How to Handle a Credit Report Dispute

Credit problems tend to crop up at the worst times. When you are buying a car or looking for a job, you run into the issue of your bad credit. When you go to investigate, you might find some inaccurate or very old items on your history. What do you do?

You dispute them. Handling a credit report dispute should be a skill that every functioning adult learns. It is one of the keys to financial well-being. So how do you fight back against an inaccurate credit report?

First, read on and see exactly what not to do:

Don’t Do These 5 Things

Dispute Only With The Furnisher

Don’t fall for the shortcut of dealing only with the lender and try to avoid talking to one of the credit bureaus. The lender, who furnishes the info to the agencies, cannot be relied upon solely to fix their mistake. You have to follow up with the credit bureau.

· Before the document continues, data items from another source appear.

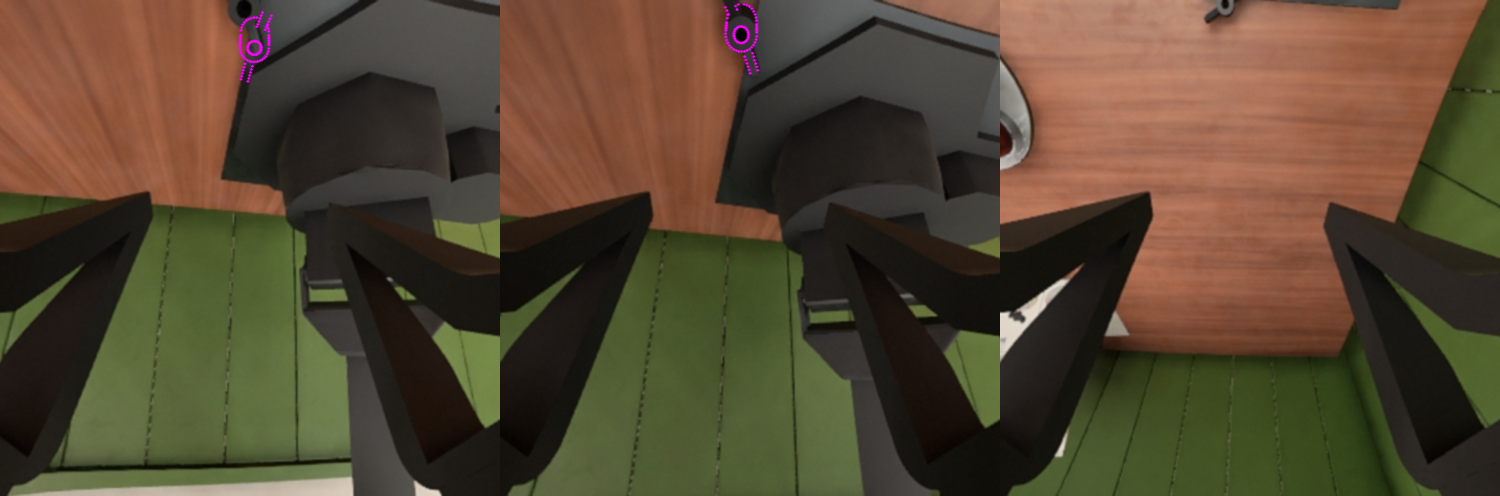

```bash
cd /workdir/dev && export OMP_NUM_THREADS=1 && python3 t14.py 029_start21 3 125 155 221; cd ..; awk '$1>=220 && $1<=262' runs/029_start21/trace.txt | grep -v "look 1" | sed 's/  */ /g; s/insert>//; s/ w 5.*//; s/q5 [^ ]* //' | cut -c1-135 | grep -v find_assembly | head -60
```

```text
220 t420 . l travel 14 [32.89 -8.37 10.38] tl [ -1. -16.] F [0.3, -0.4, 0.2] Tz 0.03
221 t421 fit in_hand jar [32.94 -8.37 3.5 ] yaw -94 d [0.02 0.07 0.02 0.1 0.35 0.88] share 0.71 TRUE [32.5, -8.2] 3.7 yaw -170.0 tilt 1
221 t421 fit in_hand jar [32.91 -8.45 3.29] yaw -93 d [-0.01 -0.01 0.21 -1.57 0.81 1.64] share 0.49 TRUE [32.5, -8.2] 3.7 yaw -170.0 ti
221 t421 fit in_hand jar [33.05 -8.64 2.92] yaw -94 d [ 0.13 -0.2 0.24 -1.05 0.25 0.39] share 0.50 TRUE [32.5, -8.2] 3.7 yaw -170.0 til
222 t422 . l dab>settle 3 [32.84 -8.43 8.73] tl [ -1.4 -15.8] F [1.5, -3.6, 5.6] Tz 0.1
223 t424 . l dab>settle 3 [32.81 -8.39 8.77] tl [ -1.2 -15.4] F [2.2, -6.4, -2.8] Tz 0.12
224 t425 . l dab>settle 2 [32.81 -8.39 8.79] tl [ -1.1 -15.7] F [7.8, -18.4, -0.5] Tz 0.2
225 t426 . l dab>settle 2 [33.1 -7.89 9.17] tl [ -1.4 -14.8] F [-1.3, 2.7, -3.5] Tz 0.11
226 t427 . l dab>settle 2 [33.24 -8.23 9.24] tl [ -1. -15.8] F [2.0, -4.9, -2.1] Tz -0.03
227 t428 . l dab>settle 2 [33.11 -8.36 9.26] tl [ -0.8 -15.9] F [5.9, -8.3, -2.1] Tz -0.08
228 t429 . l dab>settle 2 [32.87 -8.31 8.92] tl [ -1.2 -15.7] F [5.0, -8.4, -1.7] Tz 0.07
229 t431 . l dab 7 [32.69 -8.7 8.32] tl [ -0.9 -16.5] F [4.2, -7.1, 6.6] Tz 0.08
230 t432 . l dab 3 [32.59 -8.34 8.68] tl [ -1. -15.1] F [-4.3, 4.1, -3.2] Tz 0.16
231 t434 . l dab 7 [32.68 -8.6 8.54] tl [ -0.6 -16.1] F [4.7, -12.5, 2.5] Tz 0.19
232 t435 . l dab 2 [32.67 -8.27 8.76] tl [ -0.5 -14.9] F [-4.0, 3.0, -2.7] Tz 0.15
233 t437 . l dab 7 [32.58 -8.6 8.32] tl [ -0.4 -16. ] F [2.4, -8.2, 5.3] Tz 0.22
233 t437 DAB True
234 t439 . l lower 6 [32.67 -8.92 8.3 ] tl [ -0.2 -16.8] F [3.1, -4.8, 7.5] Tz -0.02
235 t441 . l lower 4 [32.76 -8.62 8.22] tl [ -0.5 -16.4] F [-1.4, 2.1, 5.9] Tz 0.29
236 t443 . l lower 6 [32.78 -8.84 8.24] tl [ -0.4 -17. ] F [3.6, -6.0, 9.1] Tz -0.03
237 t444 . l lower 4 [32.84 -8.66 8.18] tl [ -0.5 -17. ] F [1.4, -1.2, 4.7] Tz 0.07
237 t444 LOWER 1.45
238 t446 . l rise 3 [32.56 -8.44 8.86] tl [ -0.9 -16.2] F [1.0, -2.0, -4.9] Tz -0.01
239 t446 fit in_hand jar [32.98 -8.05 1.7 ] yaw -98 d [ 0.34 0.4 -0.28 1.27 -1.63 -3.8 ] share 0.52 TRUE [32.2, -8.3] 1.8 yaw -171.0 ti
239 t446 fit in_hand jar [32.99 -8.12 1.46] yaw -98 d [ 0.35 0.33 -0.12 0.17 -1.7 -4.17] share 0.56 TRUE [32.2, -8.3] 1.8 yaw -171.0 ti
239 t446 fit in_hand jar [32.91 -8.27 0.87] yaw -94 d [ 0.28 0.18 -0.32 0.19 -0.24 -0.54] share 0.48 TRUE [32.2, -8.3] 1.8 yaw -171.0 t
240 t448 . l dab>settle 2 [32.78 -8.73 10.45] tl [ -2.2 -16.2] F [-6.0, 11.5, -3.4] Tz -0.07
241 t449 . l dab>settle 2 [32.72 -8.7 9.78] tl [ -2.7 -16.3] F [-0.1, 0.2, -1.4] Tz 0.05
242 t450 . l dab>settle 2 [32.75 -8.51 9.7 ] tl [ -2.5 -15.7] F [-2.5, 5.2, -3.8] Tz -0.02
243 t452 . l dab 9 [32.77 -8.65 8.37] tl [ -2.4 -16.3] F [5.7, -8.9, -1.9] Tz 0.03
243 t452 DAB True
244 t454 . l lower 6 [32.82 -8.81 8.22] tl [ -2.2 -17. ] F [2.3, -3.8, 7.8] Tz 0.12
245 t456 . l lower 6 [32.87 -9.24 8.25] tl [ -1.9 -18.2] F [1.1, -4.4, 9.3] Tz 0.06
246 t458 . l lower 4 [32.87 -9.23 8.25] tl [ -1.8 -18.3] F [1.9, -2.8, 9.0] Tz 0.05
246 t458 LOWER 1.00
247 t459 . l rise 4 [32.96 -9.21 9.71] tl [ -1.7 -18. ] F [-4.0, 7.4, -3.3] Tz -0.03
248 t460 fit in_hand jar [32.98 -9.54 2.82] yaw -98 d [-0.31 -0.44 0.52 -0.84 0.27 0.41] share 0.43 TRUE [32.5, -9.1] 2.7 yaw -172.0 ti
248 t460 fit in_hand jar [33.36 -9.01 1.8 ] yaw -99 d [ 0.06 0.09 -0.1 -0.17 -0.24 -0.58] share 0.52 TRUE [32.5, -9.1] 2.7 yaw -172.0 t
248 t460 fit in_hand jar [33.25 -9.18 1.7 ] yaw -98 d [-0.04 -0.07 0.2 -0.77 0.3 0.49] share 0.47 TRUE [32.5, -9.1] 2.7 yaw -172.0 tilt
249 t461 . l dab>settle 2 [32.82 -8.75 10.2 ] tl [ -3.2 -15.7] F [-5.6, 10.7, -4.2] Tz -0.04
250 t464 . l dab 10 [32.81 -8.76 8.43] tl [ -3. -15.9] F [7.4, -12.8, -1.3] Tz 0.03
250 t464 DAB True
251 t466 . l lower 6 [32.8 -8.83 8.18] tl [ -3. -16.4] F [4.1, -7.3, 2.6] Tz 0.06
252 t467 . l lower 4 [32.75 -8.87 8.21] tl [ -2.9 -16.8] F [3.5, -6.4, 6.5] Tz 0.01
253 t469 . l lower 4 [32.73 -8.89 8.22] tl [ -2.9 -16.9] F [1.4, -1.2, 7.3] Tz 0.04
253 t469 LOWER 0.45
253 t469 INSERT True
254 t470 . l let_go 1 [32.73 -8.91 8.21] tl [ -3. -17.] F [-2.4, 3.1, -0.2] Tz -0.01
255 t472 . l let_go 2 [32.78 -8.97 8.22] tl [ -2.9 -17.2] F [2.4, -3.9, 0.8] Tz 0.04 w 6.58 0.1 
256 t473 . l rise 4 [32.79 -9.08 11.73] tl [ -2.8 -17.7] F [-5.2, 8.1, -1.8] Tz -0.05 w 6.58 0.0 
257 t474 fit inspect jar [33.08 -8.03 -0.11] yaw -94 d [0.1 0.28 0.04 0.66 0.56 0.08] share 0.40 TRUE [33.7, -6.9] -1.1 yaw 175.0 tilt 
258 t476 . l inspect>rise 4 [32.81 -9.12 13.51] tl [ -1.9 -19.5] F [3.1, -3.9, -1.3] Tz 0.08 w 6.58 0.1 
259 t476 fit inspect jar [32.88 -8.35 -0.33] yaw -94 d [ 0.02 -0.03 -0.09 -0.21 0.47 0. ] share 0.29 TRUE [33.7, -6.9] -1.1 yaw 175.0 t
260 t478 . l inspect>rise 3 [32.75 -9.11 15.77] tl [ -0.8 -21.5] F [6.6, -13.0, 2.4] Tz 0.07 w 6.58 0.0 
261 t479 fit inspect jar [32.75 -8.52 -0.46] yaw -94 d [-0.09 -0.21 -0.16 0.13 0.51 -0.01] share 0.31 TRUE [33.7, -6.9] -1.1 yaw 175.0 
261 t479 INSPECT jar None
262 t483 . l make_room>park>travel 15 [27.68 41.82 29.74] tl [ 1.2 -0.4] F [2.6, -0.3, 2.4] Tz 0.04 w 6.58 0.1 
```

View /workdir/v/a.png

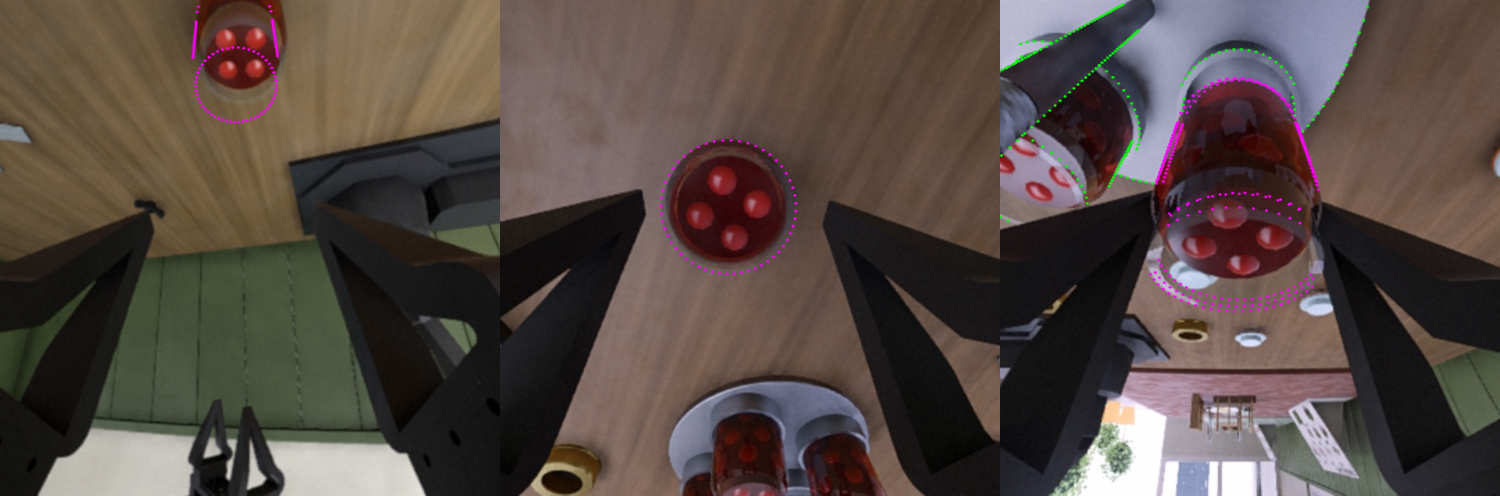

Avoid Looking At The Terms With the Credit Bureau

When you download your credit report, it is tempting to skip over reading the terms and conditions. Common mistake in this modern world. Don’t fall for it. Be thorough and learn how to avoid being automatically swept into a binding arbitration agreement.

Go Into The Fight Empty Handed

Keep copies of everything. And stay organized. If you lose evidence that you paid off the debt in dispute, no one is just going to take your word for it. You are going to need paperwork to back up your claims.

Skimp On The Paperwork

Provide as much information as you possibly can when you dispute the error. Try to avoid the online disputing forms on credit bureaus websites, because they never give you enough space to state your full explanation.

Forget To Pay Attention To Dates

Most negative items on your credit report should fall off after 7 years. If you see an accurate debt on your report that is more than 7 years old, you can hold the credit reporter liable under the Fair Credit Reporting Act.

What Should You Do?

Well, first of all, don’t dispute the error online or over the phone. It may seem easier and more convenient, but it limits your ability to tell a full story and leaves you vulnerable to shoddy record keeping they bureaus you are looking to fight with.  

Most experts say you should send a detailed, printed letter (no email!) to the credit bureau with a full explanation as to why the information in the report is wrong. And included evidence with the dispute letter.

Good luck and happy disputing!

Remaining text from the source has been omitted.